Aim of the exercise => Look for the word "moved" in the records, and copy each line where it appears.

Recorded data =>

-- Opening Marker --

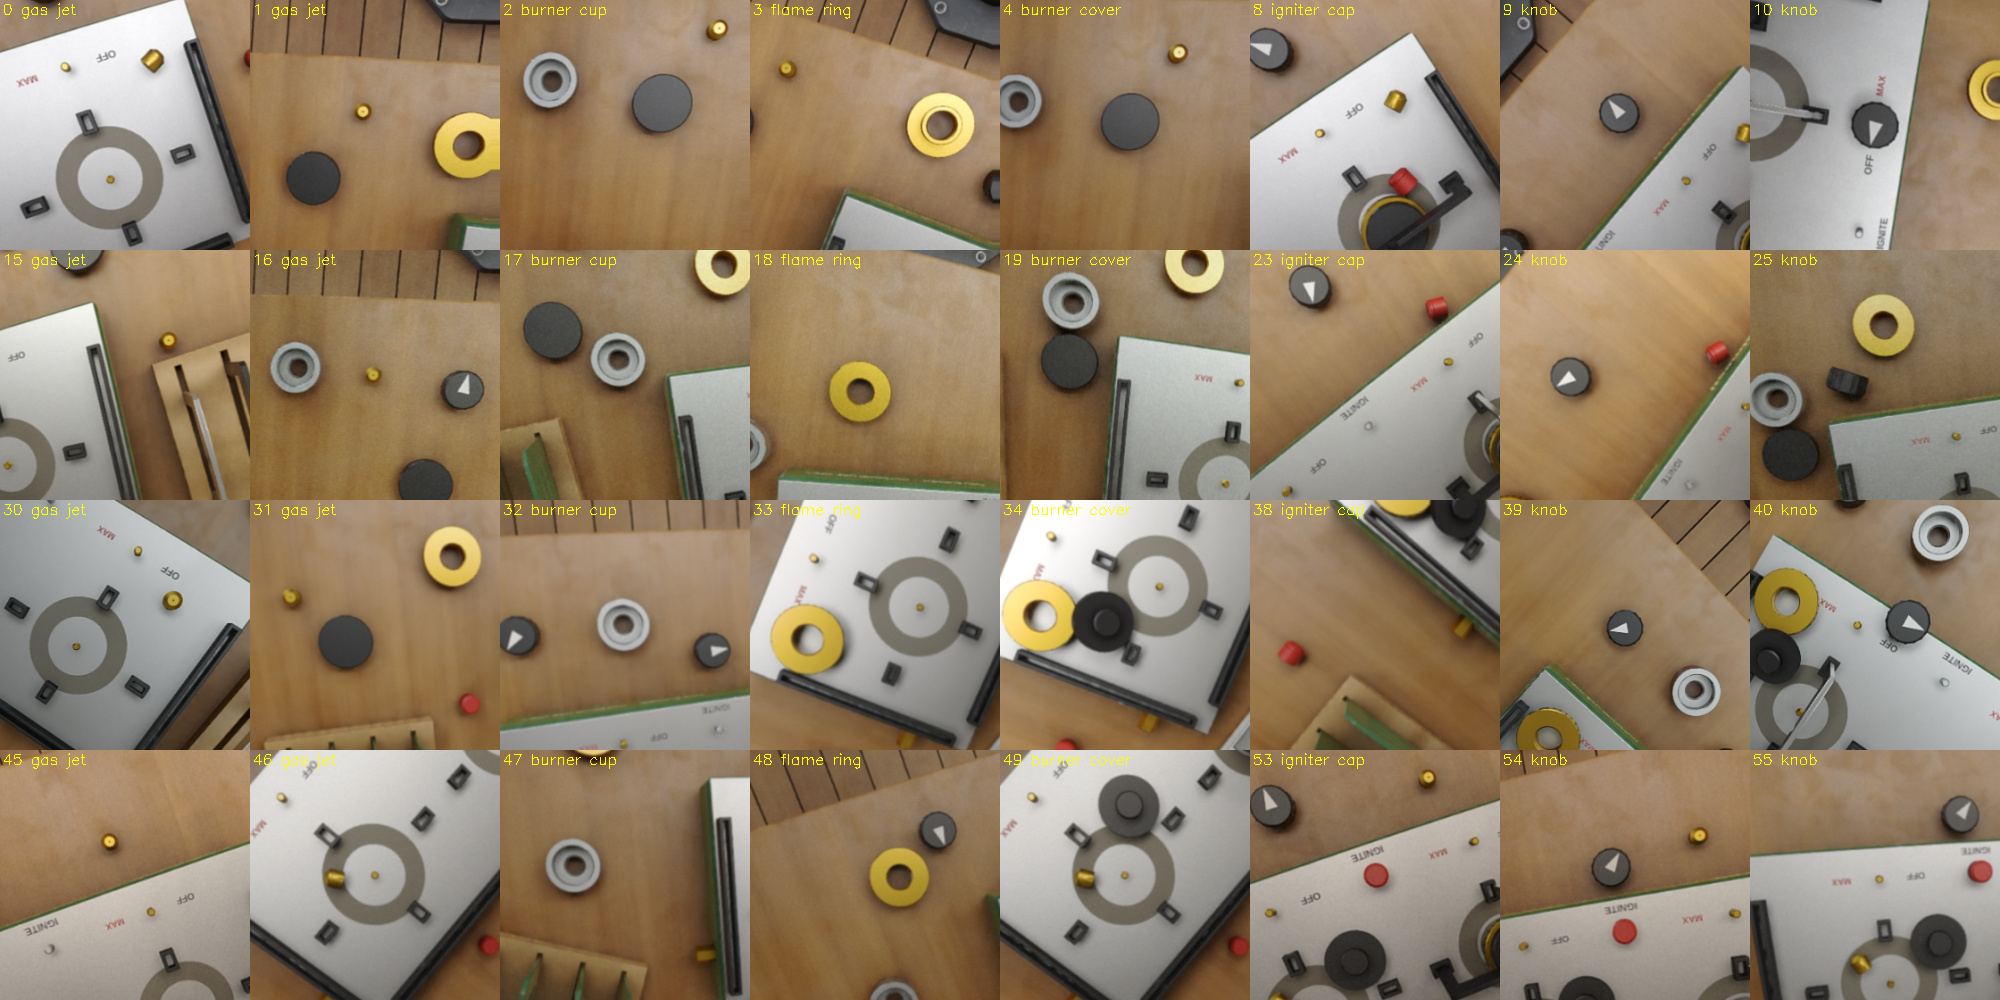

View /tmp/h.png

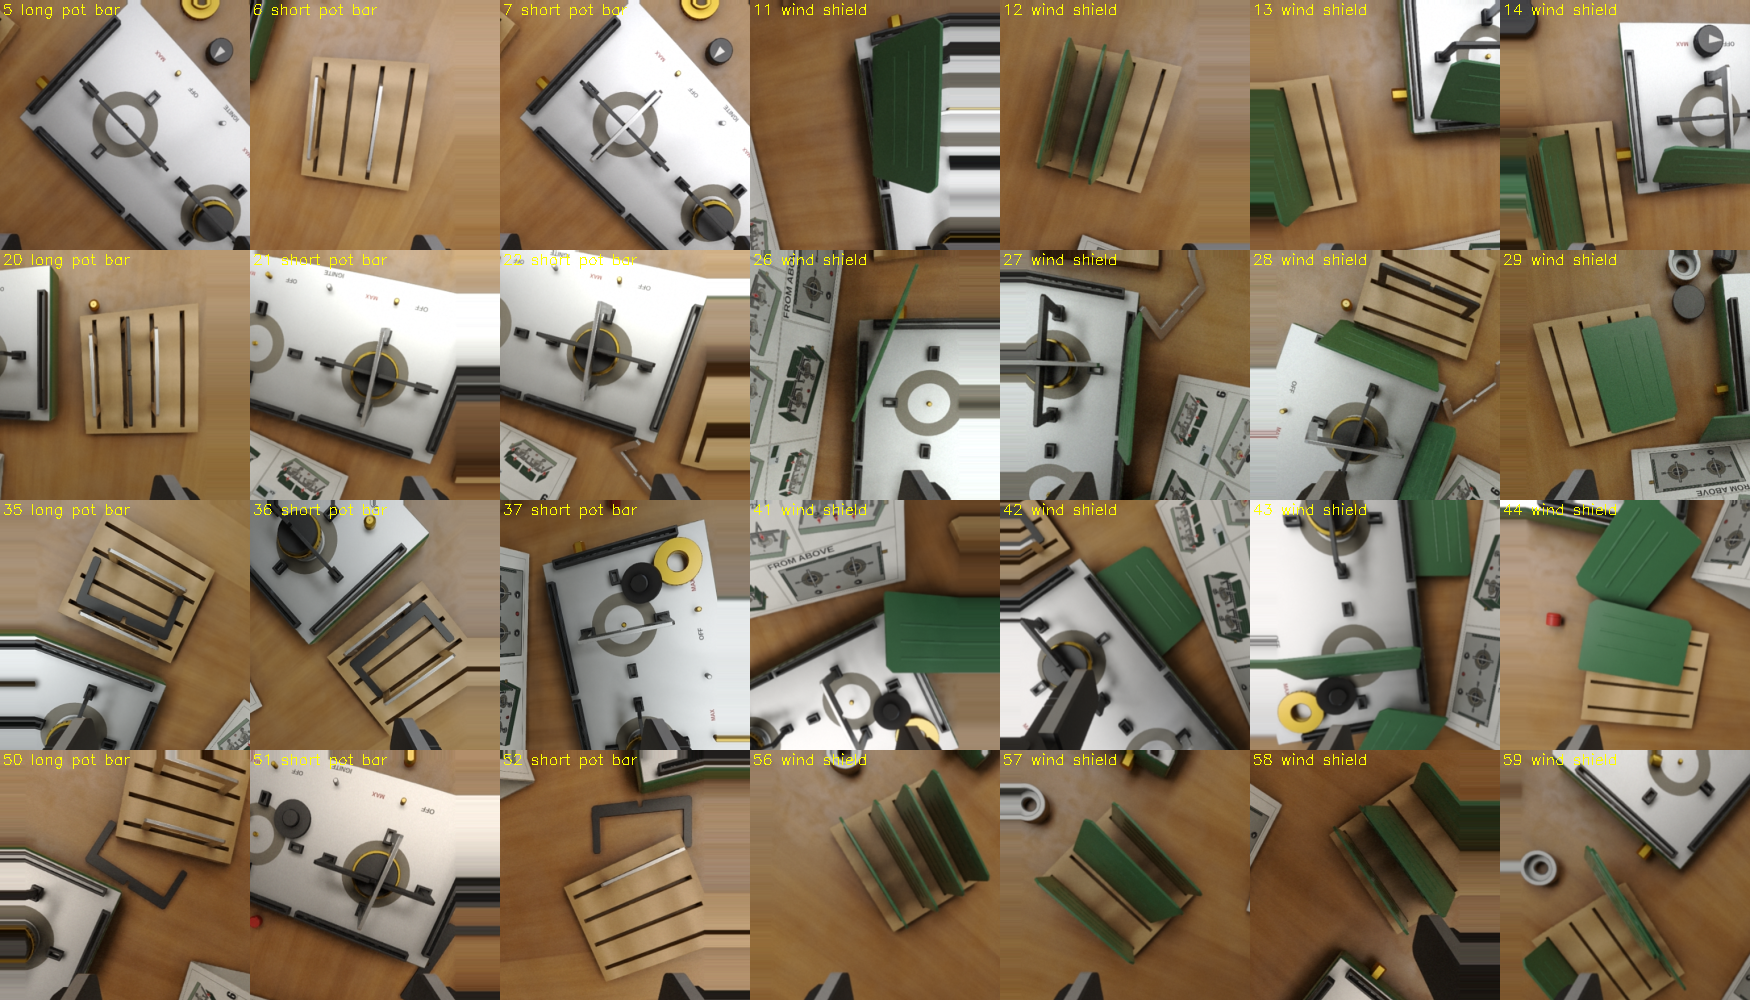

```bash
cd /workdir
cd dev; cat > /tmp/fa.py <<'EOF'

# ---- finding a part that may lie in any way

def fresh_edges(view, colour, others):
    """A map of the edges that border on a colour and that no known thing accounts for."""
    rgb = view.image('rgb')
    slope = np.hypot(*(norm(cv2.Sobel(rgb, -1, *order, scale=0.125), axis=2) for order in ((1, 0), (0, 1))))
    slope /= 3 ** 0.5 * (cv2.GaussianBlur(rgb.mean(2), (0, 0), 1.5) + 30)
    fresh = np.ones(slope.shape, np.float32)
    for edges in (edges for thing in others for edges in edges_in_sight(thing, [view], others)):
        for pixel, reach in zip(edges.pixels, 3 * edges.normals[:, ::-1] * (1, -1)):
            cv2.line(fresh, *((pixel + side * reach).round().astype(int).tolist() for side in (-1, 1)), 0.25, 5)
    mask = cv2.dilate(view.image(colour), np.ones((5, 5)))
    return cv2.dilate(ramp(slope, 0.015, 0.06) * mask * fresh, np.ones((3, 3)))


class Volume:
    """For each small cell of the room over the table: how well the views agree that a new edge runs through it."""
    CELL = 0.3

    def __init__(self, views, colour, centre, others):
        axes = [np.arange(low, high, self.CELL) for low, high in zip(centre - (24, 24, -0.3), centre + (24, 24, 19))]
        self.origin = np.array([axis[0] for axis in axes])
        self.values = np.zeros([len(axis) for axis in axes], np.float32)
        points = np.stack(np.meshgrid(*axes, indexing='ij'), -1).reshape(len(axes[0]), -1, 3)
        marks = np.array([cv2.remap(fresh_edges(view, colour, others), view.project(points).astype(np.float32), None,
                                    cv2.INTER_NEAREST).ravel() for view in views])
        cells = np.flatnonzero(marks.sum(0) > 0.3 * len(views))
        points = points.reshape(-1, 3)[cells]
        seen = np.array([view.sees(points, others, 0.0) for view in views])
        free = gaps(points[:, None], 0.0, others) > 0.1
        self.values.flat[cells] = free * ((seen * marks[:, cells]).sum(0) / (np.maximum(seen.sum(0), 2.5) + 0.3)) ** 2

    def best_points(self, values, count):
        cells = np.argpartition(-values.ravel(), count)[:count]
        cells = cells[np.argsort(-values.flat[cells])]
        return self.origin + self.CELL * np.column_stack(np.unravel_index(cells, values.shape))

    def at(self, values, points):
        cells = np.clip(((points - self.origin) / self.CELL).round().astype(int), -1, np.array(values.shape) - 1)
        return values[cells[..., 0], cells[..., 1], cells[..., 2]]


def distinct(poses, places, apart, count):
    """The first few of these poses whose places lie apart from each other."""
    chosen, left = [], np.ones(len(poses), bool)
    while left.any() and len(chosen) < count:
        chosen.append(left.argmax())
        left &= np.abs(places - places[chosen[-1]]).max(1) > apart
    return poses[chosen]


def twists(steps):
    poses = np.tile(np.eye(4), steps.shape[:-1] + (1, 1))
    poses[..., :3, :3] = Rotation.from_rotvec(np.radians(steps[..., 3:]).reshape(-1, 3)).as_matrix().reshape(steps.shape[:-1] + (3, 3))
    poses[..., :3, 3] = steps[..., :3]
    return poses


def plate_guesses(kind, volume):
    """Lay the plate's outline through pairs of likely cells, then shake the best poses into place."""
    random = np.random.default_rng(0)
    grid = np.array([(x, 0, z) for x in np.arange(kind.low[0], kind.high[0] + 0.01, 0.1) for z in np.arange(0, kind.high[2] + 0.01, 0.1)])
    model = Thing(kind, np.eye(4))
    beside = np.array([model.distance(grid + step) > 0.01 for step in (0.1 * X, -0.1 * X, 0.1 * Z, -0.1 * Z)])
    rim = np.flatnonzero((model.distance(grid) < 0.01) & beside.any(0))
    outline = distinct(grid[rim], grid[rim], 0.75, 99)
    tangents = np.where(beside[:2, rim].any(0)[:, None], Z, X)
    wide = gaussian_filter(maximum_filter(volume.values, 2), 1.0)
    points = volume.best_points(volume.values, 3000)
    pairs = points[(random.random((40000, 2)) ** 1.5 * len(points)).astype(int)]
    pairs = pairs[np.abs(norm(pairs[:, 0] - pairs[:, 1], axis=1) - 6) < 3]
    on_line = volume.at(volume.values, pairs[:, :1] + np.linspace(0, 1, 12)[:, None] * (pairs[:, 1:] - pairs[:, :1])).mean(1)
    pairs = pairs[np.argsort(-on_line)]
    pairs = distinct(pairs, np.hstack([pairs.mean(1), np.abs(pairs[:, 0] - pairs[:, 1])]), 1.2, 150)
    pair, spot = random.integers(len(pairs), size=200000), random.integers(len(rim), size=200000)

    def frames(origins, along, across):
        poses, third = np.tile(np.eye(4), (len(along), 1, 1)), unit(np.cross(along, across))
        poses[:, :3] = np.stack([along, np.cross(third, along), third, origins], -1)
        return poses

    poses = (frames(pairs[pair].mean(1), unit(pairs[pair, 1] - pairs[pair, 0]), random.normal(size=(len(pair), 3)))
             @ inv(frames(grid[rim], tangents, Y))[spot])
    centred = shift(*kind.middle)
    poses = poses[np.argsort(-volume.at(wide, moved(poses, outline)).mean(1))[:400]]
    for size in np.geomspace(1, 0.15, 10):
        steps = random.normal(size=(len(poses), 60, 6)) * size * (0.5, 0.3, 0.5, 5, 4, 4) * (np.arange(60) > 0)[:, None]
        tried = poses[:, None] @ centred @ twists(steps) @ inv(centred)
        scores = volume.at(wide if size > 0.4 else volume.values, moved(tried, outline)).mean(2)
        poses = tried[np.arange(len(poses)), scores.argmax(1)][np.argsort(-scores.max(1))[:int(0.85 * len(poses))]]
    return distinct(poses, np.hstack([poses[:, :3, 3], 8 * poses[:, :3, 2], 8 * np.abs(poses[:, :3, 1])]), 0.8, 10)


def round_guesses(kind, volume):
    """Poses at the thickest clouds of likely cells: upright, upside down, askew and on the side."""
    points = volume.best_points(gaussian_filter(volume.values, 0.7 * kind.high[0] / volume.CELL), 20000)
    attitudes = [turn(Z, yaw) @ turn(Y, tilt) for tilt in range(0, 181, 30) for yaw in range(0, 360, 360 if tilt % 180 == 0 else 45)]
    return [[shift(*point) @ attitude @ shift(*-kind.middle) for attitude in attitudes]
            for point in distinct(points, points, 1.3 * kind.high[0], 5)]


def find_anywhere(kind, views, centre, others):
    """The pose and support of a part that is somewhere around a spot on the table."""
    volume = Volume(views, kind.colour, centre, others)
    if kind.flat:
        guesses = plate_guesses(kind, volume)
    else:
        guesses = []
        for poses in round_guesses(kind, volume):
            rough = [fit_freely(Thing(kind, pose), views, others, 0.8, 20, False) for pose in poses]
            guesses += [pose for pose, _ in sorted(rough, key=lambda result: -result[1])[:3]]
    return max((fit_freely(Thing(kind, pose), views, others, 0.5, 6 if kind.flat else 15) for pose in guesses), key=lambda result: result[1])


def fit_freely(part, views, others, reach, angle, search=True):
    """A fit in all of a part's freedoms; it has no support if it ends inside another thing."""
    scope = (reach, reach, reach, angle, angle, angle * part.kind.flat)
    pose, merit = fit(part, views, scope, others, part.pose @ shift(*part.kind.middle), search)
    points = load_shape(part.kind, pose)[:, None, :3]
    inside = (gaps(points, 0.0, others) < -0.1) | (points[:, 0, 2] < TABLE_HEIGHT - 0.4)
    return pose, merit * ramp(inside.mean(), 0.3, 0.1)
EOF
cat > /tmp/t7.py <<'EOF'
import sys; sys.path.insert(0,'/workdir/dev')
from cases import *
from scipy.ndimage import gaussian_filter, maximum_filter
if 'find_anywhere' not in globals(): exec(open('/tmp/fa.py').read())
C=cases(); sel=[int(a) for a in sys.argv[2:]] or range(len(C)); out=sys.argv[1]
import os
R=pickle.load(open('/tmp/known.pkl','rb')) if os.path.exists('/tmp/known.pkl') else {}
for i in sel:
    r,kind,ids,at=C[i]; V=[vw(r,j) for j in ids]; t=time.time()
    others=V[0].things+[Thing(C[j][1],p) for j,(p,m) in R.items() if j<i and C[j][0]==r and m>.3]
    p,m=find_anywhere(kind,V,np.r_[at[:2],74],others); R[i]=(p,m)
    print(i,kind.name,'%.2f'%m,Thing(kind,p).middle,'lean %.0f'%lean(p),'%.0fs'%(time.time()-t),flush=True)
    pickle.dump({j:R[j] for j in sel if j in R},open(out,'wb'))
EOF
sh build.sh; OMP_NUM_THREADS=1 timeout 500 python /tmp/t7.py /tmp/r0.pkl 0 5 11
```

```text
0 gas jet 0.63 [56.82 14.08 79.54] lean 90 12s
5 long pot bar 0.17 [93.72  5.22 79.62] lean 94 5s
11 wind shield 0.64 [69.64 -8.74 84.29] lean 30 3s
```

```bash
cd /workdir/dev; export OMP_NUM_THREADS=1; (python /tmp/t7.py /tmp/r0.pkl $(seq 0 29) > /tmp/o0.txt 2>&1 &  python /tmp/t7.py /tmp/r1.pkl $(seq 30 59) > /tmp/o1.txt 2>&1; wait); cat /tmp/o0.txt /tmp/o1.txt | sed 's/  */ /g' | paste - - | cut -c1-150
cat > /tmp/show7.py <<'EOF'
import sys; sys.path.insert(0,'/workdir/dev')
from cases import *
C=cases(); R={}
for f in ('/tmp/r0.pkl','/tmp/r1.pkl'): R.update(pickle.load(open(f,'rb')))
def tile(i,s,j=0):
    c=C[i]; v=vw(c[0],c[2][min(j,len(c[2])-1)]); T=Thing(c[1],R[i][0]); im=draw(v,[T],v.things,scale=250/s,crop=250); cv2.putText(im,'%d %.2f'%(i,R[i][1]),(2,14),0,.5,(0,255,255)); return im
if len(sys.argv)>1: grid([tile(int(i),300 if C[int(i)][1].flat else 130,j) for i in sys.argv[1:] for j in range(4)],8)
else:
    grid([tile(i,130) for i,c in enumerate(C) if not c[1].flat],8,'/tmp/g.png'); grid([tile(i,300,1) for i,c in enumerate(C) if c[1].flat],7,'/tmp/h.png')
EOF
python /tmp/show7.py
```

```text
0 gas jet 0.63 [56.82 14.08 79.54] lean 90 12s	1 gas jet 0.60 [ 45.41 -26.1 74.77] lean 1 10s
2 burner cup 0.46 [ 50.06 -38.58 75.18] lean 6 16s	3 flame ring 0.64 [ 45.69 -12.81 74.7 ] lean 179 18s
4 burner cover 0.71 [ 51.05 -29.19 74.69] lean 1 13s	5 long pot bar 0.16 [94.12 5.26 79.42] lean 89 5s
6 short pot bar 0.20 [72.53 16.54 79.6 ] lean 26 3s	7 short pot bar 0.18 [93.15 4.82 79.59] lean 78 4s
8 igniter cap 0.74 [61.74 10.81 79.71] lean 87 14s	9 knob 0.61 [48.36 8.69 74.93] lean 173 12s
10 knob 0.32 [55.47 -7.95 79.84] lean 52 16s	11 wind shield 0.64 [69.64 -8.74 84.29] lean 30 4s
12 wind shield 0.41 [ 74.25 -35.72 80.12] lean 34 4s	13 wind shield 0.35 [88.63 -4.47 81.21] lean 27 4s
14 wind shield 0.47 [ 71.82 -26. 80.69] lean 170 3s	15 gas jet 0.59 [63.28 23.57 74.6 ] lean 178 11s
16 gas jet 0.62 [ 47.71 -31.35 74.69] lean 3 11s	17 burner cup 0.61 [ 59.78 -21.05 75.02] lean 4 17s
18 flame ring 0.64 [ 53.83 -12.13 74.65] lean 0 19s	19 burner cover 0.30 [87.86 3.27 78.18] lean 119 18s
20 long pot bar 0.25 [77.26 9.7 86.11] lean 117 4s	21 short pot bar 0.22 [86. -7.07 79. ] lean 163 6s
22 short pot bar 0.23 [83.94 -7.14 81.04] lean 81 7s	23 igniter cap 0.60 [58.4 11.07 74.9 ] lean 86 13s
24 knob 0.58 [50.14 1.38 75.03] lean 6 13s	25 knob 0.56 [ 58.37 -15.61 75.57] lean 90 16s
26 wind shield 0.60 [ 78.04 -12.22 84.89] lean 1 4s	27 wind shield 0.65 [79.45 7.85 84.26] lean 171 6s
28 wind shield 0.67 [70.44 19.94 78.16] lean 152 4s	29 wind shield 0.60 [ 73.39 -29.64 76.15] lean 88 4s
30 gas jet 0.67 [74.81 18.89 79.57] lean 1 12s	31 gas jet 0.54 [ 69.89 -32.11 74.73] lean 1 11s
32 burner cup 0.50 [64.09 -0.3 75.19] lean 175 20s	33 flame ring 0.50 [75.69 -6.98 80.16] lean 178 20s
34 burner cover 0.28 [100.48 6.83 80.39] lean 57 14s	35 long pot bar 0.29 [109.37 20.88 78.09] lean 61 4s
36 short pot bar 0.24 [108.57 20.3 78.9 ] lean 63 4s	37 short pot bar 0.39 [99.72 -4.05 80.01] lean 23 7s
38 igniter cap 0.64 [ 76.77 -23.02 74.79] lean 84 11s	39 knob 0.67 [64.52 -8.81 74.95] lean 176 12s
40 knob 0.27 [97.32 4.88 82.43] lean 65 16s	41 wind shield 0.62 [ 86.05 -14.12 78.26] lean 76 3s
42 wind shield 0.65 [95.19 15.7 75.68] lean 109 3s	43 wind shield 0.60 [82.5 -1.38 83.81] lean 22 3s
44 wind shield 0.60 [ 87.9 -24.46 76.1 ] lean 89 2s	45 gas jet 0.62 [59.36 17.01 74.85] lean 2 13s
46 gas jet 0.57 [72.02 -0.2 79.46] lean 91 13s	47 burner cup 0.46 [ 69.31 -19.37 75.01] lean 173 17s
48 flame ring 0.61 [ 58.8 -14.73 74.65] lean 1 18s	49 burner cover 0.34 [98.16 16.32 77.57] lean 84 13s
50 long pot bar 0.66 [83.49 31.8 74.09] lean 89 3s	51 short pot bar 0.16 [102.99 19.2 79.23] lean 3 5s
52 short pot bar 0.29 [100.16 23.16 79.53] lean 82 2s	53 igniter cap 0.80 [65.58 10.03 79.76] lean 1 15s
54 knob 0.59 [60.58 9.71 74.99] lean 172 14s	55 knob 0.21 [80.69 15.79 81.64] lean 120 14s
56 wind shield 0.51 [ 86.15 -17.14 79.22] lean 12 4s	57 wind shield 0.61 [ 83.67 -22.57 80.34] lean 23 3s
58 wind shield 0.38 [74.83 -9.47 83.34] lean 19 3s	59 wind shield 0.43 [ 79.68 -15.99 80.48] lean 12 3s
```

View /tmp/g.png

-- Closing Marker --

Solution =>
    poses = poses[np.argsort(-volume.at(wide, moved(poses, outline)).mean(1))[:400]]
        scores = volume.at(wide if size > 0.4 else volume.values, moved(tried, outline)).mean(2)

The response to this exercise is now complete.